Il° Que tous droits de lots et ventes, surtout dans la coutume de La Ferté Bernard, se perçoivent au sixième de toutes les venditions, droit de vimage et dixmes sont très onéreux, la paroisse se contente d'en faire l'observation. Elle s'en rapporte pour le reste à l'examain qu'en pourront faire les États généraux.
Chasse, Fuies.
12° Que tous droits de chasse et de fuye très nuisible à l'agriculture méritent d'estre suprimés, ou qu'il soit permis à tous cultivateurs, de détruire toute espèce de gibier et pigeons qui ravagent ses récoltes. On demande aussi la supprétion de tous droits de banalité.
Milice.
13° Qu'il soit permis à tous garçons tombés pour la milice de se faire remplacer par tout autre et de le faire inscrire sur le champ en son lieu et place et d'en être déchargés.

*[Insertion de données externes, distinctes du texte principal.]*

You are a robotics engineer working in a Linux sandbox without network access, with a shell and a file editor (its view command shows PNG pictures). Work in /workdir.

Le Roi ne pouroit qu'i gagner en ce qu'il n'auroit que des gens de bonne volontés, et des parens dont souvent ils sont le soutien ne s'en trouveroicnt pas privés.
Auxquels sieur Herpin, Lemarié et Toquelin, les dits habitans ont donné pouvoir et puissance de représenter et faire valoir les articles cy dessus et autres qu'ils jugeront bon être par raison, et même d'élire telles personnes suffisantes et capables, avec les autres paroisses et juridictions dépendant du baillage du Mans et autres, pour assister aux dits Etats généraux du royaume de France, qui se tiendront en la ville de Versailles le vingt-sept avril prochain.
Fait sous le seing de nous sindic, les dits jour et an que dessus, et ont les habitans qui savent signer signés avec nous et ceux qui n'ont signés ont déclarés ne le savoir, de ce enquis.
Signé : Lemarié, Le Breton, Herpin, René-Jean Haudebourg, F. Cherré, René Poivré, P. Bruneau, F. Rousseau, René Charon, Jacques Lépinette, C. Saunier, François Herbelin, C. Saunier, René Toquelin, et de nous sindic susdit et soussigné.
Gigout Delaforest sindic.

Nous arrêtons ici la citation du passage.